Massive coral colonies like the star and brain corals pictured
above can grow to be several meters across and can be several
hundred years old.
Octocorals come in two general
growth forms, encrusting and branching. The branching growth form,
however, has many variations. Examples are sea rods, sea plumes,
sea whips, and sea fans. While most octocorals have a flexible
skeleton with a central core made of a protein called gorgonin,
some have a central core made of tightly bound or fused calcareous
known as spicules. These octocorals are not as common and are
typically not as flexible.
Though growth rates in octocorals
are not as well studied as those of stony corals, the more common
octocoral species in Florida have been found to grow in height
about two centimeters per year.
Coral Nutrition
Many hard corals, and all hermatypic corals, share a symbiotic
relationship, a relationship between two dissimilar
organisms, with microscopic algae called zooxanthellae. These
algae give stony corals their vivid color. Zooxanthellae create
nutrients through photosynthesis and provide important resources to
the coral polyp in exchange for a home within the polyp's living
tissue.
Some octocorals share a symbiotic relationship with
zooxanthellae, which is similar to that of hard corals, however,
many do not. Octocorals that do not have zooxanthellae get their
colors from pigments in the coral polyp or the outer layer of the
skeletal structure.
Both of these groups of corals can use their tentacles to
capture food (plankton). Although acquiring energy in this manner
is more common among octocorals.
Coral Reproduction
Hard corals and octocorals can reproduce both sexually and
asexually.
Sexual reproduction in corals results in the start of a new
coral colony and is accomplished by spawning or brooding. In
spawning, gametes (sperm and egg cells) are released into the water
column where they meet and form larvae which settle to the bottom
and become new coral colonies. In brooding gametes meet and develop
into larvae within a coral polyp and are then released into the
water column to settle and become new coral colonies. Coral species
that spawn do so only once per year. This generally happens in one
mass-spawning event that typically occurs at the end of the
summer.
Asexual reproduction in corals is accomplished either by
fragmentation or by budding. Because corals are colonial animals,
when their skeletons are broken up or fractured the resulting parts
can continue to grow as new colonies. This method of reproduction
is common among branching corals that can break into pieces from
the intense physical stress of storms. These pieces then grow into
new colonies. In this way large stands of branching coral can be
produced. Budding is the process where one coral polyp splits into
two. This is how a coral colony grows from one individual polyp to
many.
Hydrocorals and Black Corals
Two additional groups of corals are the hydrocorals and the
black corals. These two groups of corals are also Cnidarians and
have the same basic body structure as stony corals and
octocorals.
Hydrocorals are found in all the same habitat types that stony
corals are found in. The most common kinds of hydrocorals are the
fire corals. These corals form hard calcium carbonate skeletons
just like stony corals, however their skeletal structure and
arrangement of polyps is much different from that of stony corals.

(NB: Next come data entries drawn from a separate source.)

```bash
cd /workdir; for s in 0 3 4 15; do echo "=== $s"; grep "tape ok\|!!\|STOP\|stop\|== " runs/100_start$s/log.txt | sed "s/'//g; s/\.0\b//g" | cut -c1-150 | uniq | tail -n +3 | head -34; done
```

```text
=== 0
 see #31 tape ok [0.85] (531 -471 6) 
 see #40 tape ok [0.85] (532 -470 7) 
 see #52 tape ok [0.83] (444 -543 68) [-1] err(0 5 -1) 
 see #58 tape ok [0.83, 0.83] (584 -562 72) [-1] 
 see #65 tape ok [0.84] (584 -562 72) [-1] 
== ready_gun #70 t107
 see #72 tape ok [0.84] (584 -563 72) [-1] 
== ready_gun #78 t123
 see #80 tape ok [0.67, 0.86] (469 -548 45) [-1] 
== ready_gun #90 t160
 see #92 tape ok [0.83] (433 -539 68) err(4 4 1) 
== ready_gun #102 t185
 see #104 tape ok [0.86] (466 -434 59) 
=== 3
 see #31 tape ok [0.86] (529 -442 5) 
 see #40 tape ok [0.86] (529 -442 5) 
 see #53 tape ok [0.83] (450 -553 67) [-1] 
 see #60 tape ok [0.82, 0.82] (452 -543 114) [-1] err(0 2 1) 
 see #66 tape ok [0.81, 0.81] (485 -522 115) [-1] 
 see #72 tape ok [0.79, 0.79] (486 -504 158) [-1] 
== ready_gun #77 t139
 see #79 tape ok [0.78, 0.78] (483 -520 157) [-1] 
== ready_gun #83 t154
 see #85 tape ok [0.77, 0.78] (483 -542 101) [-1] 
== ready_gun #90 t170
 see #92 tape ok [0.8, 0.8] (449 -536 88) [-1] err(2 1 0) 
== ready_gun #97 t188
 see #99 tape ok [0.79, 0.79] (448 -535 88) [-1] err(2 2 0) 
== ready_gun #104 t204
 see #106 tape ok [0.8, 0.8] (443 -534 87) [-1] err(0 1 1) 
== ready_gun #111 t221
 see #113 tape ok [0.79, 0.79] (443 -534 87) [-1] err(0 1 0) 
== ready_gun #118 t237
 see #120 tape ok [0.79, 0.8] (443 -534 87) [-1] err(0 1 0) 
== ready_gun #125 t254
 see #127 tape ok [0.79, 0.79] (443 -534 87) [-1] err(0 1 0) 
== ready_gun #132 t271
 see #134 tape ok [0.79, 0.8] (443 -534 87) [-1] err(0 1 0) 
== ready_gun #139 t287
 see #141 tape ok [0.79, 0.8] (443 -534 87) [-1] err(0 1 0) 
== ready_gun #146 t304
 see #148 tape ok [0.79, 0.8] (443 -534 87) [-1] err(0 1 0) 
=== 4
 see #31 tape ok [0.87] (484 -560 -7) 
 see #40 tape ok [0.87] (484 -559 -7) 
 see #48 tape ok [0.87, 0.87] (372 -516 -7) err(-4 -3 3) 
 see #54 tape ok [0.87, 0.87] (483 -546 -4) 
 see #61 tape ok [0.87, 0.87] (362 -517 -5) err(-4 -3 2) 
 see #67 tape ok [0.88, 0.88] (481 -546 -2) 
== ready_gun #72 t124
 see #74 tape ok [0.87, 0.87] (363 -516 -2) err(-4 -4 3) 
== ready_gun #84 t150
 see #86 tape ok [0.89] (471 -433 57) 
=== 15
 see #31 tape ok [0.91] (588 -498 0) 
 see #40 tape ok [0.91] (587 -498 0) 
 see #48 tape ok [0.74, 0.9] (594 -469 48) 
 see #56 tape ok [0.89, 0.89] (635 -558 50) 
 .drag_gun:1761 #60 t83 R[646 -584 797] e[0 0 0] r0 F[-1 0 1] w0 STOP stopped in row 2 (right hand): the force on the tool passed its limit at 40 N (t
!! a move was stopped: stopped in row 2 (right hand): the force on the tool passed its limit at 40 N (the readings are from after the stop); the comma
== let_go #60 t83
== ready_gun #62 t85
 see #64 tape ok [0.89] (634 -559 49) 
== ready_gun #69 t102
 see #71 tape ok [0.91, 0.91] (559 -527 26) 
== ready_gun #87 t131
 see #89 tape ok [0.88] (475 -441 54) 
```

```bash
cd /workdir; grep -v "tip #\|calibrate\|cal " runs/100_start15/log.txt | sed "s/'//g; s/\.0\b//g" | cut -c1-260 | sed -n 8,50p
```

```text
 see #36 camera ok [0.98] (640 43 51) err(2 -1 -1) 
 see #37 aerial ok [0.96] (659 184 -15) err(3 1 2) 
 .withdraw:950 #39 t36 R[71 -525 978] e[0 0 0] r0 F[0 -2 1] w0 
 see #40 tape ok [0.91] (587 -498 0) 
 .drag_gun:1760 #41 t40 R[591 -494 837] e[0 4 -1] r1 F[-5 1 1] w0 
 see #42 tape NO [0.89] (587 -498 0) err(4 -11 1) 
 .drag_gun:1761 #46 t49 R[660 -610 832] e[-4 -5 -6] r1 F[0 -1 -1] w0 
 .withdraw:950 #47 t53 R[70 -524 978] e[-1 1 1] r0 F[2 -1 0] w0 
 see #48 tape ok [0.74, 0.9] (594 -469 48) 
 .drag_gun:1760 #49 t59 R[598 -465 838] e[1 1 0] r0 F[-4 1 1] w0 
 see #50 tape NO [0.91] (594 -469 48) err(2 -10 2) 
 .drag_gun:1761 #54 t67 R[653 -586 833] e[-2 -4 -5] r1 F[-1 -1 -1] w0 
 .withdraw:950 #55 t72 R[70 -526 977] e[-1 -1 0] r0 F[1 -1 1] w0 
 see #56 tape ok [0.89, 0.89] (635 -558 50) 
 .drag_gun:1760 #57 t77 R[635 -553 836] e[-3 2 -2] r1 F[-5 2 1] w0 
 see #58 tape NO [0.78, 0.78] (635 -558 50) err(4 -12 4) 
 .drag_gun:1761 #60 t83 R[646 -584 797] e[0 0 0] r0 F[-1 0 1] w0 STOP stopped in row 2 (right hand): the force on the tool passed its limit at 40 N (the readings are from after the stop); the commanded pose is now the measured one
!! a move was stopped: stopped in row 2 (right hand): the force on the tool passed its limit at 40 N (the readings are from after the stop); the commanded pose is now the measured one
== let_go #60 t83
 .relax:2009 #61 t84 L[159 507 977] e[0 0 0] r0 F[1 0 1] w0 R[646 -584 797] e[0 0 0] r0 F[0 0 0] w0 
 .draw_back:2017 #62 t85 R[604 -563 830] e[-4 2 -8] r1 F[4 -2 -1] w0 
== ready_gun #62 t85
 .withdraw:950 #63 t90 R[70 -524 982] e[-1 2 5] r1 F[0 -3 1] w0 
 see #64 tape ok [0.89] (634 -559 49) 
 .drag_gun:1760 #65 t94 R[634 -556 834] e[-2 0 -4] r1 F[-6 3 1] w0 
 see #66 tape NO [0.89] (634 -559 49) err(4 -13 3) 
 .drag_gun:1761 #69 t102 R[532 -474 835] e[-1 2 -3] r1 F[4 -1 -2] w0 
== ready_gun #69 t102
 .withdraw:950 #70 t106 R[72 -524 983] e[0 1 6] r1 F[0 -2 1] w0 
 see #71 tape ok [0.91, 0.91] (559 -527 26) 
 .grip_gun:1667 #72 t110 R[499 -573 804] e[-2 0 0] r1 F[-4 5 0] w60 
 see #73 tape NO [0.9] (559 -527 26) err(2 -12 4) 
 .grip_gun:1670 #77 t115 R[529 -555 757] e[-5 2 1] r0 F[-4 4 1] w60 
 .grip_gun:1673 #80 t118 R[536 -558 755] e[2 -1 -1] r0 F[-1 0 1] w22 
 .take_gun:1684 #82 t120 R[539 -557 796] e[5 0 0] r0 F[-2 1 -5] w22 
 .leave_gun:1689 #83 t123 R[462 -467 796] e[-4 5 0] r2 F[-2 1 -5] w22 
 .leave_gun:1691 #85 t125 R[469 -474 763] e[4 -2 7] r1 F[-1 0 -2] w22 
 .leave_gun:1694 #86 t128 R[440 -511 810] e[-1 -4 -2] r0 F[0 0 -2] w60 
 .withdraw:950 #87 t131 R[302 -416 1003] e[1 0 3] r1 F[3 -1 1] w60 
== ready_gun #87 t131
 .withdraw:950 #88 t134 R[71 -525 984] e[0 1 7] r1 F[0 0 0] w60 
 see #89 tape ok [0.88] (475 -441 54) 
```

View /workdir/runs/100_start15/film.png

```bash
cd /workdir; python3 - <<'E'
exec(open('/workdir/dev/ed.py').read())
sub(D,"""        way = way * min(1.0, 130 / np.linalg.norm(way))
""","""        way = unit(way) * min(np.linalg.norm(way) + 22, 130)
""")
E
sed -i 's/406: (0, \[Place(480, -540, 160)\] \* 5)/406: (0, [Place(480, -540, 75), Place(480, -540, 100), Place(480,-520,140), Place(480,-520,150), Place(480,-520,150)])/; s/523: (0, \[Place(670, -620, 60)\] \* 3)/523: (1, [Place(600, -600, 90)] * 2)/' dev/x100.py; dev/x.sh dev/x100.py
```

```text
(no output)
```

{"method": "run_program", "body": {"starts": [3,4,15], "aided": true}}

While fire corals grow their own skeletal structures they are also
known to encrust substrate and other living organisms and are
commonly observed overgrowing sea fans. Fire corals have unusually
strong stinging cells and can sting snorkelers and divers who brush
up against them.
Black corals are generally thought to live in deeper waters, but
several species do live in shallow areas. These types of corals are
similar in appearance to octocorals and form a skeleton made of
protein, however the skeletal structure of black corals is hard and
inflexible. Black coral polyps are not imbedded in the skeletal
structure as with other types of corals. Because of this the dead
skeleton of black corals has a smooth glossy finish which has led
to the cultivation of these corals for jewelry and other trinkets.
While these slow growing types of corals used to be common in some
areas, they are now rarely seen due to overharvesting.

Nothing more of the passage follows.